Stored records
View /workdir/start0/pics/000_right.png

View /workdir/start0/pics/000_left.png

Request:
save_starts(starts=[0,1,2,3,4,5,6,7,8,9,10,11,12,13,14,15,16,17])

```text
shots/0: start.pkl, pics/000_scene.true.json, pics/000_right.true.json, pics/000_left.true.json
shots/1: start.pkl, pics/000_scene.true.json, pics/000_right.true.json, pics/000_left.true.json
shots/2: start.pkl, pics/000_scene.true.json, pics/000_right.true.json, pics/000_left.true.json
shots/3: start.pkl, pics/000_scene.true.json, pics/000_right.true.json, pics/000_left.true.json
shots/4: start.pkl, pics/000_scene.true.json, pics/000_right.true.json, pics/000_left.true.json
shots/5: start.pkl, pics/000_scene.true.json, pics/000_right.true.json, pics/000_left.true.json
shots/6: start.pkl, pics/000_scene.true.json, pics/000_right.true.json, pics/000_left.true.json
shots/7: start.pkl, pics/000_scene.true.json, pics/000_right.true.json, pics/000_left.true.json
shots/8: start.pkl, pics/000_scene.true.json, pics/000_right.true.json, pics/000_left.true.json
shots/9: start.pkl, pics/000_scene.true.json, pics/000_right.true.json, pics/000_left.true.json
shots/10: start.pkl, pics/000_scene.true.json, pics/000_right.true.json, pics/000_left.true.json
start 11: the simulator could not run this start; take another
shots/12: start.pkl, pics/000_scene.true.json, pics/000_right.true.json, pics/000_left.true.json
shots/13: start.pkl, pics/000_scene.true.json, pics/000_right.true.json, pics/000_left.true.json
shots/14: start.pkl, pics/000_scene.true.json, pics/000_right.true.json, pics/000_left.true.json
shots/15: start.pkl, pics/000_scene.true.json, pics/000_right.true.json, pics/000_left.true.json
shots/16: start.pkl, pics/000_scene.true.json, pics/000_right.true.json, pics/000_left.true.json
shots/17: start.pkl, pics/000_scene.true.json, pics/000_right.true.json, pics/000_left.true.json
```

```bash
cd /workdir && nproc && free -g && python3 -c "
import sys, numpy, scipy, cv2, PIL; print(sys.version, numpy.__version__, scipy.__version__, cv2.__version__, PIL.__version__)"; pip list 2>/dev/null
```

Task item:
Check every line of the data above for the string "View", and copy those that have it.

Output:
View /workdir/start0/pics/000_right.png
View /workdir/start0/pics/000_left.png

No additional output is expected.